O presidente do STF, Edson Fachin, cancelou o almoço que tinha marcado com colegas da Corte para discutir a implantação de um Código de Ética. A reunião seria no dia 12 de fevereiro, no gabinete da presidência, em Brasília. A decisão veio após resistência interna e comentários públicos de Alexandre de Moraes, contrário à criação de novas regras.

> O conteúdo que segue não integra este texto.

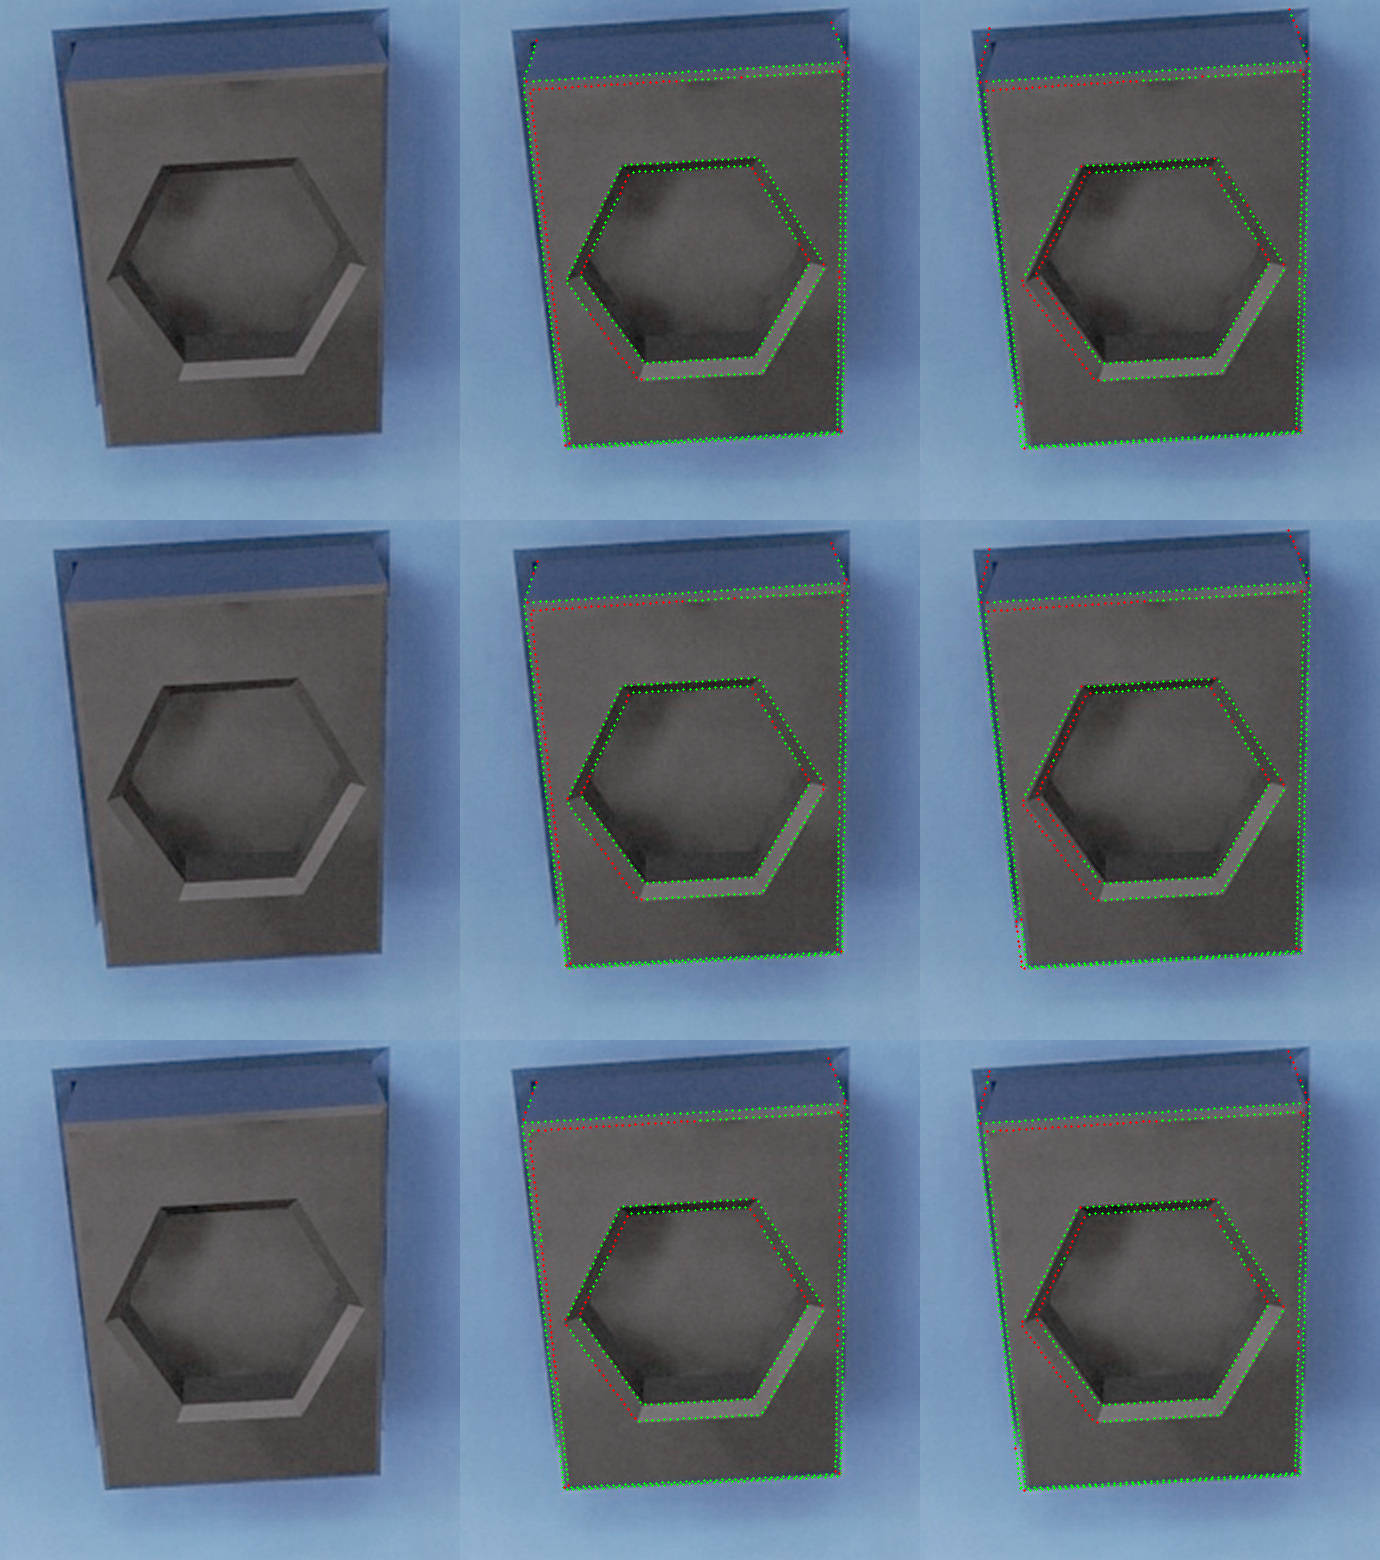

A proposta de Fachin visa ampliar transparência, integridade e prevenção de conflitos de interesse no STF. No entanto, há divergência interna e baixa adesão ao debate entre os ministros. O assunto acontece em meio a críticas ao Judiciário e a debates sobre necessidade de normas de conduta para a Corte.

Suspeita de lavagem de dinheiro envolve contrato

O senador Alessandro Vieira pediu a quebra de sigilos do escritório da esposa de Moraes, ligado a suspeitas sobre um contrato de cerca de 129 milhões com o Banco Master. A comissão ainda analisa indícios de que recursos não teriam origem regular. Os requerimentos aguardam aprovação.

Moraes comenta sobre imprensa e acusações

Moraes afirmou que a imprensa ajuda supostos agressores da Corte ao divulgar críticas que distorcem regras de impedimento. As declarações ocorreram durante julgamento sobre normas do CNJ para uso de redes sociais por juízes, com críticas a reportagens sobre o caso Banco Master.

Moraes e Toffoli defendem ações de magistrados

Ambos os ministros defenderam a manutenção de regras que permitem que juízes tenham ações em empresas, desde que não haja função de gestão. A posição foi apresentada durante julgamento sobre normas do CNJ, em meio aos efeitos do caso Banco Master. A ideia é manter a regulação existente.